Возлюбленные мои узники, я думаю, что и вы хорошо знаете, что в душе такого преступника происходит, когда эта человеческая справедливость со всею своею тяжестью ложится на него и с момента на момент все сильнее и сильнее давит его. (Арестанты сильно плачут). Я предполагаю, что вся душа этого несчастного в это время бывает сплошным невыносимо-тягостным, бездонно-глубинным, жгучим одиночеством. Я думаю, что все его существо в это время бывает в нем беспросветным, зловещим мраком, острым, болезненным сознанием своей обезличенности. Я представляю, что в это время его человеческая личность заживо умирает в его собственном сознании. О, в это время эта злополучная жертва хорошо осознает, что она низведена на степень абсолютного ничтожества… И вот эти три адских чудовища: одиночество, обезличенность и ничтожество чело веческой личности – они беспрестанно жгут и терзают душу несчастного арестанта.
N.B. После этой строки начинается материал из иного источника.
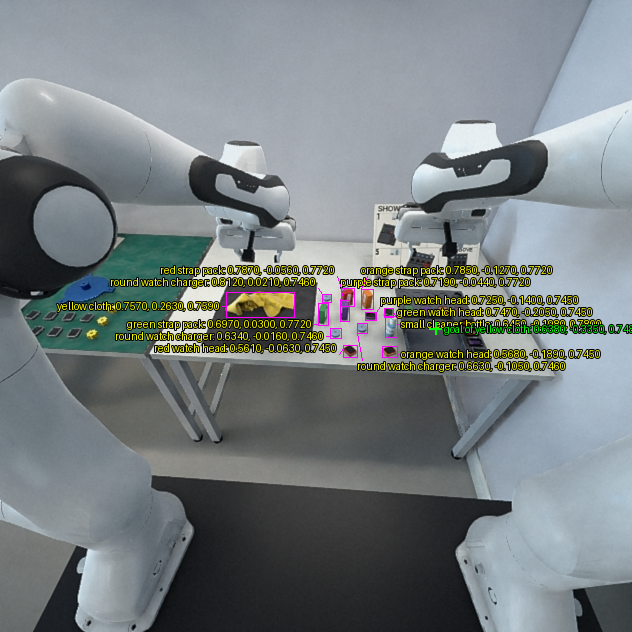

Здесь я невольно останавливаюсь. Я чувствую, что кто-то меня удерживает и громко мне нашептывает: «Не смотри на арестантский халат, не взирай на их железные кандалы, в души их, в души загляни, поглубже загляни – и ты увидишь там нечто другое, ты увидишь там поле битвы. О, там сражается душа почти каждого здесь стоящего узника за волю и власть Христа над собою!»

– Кто же это такие радостные откровения нашептывает мне? Милые мои узники, не знаете ли вы, кто подобные мысли вкладывает в мой дух? Я вас спрашиваю, мои друзья, ответьте мне на мой вопрос.

– Мы – христиане, мы веруем во Христа! – раздался голос среди арестантов.

За этим голосом вдруг вся церковь воскликнула:

– Мы веруем во Христа, мы хотим покаяться!


Церковь Свт. Николая на Средне-Карийском промысле


Кутомарский сереброплавильный завод


Последовало сильное рыдание.

– Я думаю, что эта глубокая вера ваша в Спасителя нашего Иисуса Христа так неотвязчиво нашептывает мне подобные мысли. Я думаю, что ваша любовь к Нему влагает в мою душу такие чувства… О, мои милые узники, прошу и молю вас: оглянитесь на всю свою жизнь и посмотрите, что мир и Христос с вами доселе делают. Мир с самого вашего детства беспощадно губит вас, он смакует все ваши страдания; ваши муки доставляют ему величайшее злорадство над вами. Не то Христос. Для Христа каждый из вас – неоценимая цена Его Святейшей Крови… Для Него каждый из вас есть сын Божий, всегда могущий унаследовать Царство Божие путем покаяния того же самого благоразумного разбойника, который немногими словами, точно золотым ключом, открыл для себя Царство Небесное. Для Христа вы – Его самое дорогое создание, для него вы – священники и цари Господни, для Него вы, наконец, предмет Его безграничной любви к вам. Теперь позвольте еще один раз спросить всех вас: за кем пойдете вы – за Христом или за тираном-миром?

Арестанты все, как один, закричали:

– За Христом! За Христом!

Я закончил проповедь и сошел с амвона. Плач арестантов все еще продолжался. По выходе же моем из церкви арестанты внимательно с ног до головы осматривали меня.


На душе у меня было радостно. Я отправился к начальнику тюрьмы на квартиру. Начальник сказал мне:

– Плачут, подлецы, а не исправляются!

– Внутренний переворот в человеке бесконечно труден, это не машина, – ответил я.

Помощник начальника:

– Первый раз вижу, чтобы каторжане плакали.

Начальник:

– Вы, Георгий Степанович, уж очень панегиризовалиим.

– Из-за человеческой их природы забыл, что они каторжане, – иронически сказал я.

– Так их лизать – пожалуй, залижешь их, – ехидно сказала бонна начальника.

Я ей ничего не ответил на это.

Был подан обед. По окончании обеда я отправился в тюрьму, чтобы ближе познакомиться с арестантами. Арестанты, встречая меня на дворе и в своих палатах, ничего мне не говорили, только удивленно смотрели и временами пытливо, от ног до головы, измеряли меня. Обойдя все палаты, я направился на двор. Здесь я встретился с одним арестантом, который в упор смотрел на меня. Я уже хотел пройти мимо него, как тотчас этот арестант спросил меня, буду ли я еще им говорить проповедь. Я ответил, что буду.

После этого я вышел из тюрьмы и направился опять на квартиру начальника. По дороге я думал: что бы это значило, что арестанты не хотят со мной даже и разговаривать? Неужели у них такая дисциплина, чтобы с посторонними ничего не говорить? Может быть, это слово мое не было по сердцу им? Быть может, кто-то обо мне наговорил им что-нибудь нехорошее? Не могу объяснить их упорного молчания со мною.